The optical encoder can be used to measure the speed of a motor and also the mechanical displacement of the motor-based mechanism regardless of its type (linear, rotary, etc). The figure below shows you an example fixture for an optical encoder sensor with its encoder wheel attached to a small DC motor to measure its speed.
During motor rotation, the encoder wheel will block/allow the infrared LED light beam to reach the photo sensor on the other side. Depending on the encoder wheel’s number of windows, we’ll have a certain number of electrical pulses out of the sensor per motor’s shaft complete rotation (revolution).

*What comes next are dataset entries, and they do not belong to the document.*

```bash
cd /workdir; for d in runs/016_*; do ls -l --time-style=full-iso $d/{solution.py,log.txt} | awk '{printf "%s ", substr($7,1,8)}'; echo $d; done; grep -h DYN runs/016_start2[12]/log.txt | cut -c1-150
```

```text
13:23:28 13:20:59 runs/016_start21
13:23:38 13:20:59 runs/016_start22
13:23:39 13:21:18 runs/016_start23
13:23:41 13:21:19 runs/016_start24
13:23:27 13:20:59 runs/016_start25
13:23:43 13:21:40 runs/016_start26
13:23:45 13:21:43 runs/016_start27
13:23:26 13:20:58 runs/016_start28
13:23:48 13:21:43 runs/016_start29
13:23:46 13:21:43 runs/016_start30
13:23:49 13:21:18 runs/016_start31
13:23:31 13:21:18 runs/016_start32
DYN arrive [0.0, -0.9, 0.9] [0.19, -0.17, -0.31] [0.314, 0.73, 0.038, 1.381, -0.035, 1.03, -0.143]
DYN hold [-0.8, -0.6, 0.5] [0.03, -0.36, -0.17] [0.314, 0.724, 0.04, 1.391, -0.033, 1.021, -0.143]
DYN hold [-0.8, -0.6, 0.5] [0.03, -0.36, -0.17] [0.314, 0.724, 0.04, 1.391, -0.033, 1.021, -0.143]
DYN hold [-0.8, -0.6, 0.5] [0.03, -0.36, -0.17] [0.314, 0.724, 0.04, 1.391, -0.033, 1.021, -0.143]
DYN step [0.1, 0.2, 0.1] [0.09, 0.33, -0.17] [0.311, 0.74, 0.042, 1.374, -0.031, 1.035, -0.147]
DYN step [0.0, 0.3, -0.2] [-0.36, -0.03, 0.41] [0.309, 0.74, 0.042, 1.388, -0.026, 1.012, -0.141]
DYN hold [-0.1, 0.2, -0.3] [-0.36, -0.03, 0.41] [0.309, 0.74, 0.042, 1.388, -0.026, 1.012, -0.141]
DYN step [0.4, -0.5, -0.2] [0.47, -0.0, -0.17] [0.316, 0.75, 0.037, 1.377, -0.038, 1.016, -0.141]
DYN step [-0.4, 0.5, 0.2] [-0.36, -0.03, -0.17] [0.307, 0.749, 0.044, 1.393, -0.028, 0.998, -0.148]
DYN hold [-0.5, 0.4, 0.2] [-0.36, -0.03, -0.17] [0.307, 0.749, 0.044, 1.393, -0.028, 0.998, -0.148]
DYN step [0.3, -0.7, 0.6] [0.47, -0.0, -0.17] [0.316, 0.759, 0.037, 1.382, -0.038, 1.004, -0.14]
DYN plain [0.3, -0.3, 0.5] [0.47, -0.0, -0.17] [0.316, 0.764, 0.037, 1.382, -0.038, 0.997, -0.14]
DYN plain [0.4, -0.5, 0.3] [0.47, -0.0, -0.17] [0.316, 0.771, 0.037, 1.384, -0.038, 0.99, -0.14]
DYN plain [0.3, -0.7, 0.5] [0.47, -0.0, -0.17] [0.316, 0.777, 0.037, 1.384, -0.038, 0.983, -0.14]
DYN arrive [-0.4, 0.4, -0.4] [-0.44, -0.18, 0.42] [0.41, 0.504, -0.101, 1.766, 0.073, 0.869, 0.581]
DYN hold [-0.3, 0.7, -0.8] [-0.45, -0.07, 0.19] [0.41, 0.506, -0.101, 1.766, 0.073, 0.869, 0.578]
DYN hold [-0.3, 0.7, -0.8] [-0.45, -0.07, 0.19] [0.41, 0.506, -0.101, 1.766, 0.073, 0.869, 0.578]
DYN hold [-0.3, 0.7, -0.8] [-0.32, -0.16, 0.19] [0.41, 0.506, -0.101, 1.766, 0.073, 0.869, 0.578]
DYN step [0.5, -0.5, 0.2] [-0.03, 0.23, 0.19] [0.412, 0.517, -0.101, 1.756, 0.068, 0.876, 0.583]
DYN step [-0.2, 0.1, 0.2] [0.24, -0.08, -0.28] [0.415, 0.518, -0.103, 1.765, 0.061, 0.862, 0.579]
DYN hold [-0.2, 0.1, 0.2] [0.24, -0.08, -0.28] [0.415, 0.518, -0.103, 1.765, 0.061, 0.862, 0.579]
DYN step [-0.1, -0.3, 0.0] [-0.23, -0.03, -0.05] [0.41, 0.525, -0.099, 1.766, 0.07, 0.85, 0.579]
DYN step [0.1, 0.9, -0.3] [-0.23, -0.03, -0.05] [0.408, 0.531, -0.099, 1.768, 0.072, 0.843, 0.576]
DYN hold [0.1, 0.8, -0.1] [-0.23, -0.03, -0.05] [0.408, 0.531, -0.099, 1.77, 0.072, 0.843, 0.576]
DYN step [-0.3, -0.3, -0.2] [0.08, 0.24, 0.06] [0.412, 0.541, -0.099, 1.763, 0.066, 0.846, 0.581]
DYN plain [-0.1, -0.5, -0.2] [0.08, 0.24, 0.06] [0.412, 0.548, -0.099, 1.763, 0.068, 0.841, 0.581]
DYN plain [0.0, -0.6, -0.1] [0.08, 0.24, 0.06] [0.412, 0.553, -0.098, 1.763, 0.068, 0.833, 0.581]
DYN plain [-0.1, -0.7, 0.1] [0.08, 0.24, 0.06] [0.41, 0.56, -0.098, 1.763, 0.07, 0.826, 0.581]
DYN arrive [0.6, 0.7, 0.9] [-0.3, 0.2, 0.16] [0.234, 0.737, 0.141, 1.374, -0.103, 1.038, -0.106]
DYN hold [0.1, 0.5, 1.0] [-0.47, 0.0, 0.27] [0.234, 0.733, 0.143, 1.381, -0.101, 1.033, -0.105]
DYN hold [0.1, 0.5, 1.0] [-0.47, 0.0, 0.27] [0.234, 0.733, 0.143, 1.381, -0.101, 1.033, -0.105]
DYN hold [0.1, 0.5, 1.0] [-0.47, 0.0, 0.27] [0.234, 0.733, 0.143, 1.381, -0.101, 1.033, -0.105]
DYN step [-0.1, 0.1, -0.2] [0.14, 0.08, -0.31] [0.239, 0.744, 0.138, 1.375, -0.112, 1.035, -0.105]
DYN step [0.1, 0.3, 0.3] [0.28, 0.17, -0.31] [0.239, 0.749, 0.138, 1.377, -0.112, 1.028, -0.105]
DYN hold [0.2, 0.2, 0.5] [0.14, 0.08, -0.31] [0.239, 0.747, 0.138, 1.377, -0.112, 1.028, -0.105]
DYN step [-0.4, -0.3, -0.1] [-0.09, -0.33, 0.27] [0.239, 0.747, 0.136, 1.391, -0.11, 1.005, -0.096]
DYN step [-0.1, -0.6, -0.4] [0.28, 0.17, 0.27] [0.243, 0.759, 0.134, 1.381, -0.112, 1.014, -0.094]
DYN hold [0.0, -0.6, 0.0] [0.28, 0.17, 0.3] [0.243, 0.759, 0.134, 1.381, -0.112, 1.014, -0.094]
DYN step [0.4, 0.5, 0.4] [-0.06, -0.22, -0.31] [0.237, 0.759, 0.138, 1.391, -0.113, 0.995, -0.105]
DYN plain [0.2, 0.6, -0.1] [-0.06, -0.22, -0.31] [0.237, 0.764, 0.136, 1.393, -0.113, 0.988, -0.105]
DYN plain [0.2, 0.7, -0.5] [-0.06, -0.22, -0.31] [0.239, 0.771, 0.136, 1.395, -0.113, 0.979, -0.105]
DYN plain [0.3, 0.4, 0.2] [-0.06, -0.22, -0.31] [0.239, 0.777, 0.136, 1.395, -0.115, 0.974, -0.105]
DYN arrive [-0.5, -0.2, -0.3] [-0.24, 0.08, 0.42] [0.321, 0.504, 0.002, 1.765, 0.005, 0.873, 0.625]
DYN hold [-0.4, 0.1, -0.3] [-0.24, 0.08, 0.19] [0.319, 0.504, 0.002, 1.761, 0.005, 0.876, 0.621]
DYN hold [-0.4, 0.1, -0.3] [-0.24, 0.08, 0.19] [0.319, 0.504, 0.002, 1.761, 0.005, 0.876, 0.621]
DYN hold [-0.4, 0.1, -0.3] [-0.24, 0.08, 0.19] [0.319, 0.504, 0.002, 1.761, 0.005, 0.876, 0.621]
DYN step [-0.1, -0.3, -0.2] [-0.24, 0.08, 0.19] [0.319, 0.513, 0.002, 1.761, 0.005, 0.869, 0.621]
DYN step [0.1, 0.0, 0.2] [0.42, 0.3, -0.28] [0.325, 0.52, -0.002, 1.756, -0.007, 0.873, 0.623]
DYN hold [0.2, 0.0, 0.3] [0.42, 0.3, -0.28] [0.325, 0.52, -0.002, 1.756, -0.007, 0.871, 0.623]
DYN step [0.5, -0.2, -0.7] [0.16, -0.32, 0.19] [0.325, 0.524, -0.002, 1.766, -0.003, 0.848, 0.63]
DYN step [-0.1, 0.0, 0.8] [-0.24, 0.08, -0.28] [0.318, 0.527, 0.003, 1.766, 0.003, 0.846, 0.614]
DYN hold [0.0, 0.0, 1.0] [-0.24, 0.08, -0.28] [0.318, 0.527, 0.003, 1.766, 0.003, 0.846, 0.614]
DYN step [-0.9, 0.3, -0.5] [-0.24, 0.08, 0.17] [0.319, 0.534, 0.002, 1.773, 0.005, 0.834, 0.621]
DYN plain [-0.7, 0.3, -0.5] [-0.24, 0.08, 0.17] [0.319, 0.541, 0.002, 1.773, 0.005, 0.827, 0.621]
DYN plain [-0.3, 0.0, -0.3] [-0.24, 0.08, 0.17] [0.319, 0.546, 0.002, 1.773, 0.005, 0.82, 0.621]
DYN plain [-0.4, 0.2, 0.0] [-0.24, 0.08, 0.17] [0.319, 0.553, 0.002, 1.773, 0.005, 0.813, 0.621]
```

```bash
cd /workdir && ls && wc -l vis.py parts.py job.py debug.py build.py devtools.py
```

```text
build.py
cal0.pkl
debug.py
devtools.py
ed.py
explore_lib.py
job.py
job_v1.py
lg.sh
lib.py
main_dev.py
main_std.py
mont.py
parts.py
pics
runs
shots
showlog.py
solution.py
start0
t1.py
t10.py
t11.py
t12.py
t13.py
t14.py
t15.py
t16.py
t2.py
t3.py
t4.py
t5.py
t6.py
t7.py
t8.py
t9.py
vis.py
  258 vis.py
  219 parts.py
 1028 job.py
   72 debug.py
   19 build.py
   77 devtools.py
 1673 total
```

The encoder wheel shown in the figure above has 20 windows, which means the optical encoder will output 20 pulses/revolution. I’ve got one of these encoder wheels that have 20 windows and will be using it in the example project later on in this tutorial.
It’s worth noting that the more windows in the encoder wheel, the more accurate measurements you’ll get. Especially if you’re using a measurement technique that’s averaging the measured pulses, having more pulses/revolution can be advantageous in that case.
Optical Encoder Module Pinout
This is the pinout diagram for the optical encoder module that you can use with Arduino as a motor encoder to measure its speed or the travel distance of your motor-based mechanism.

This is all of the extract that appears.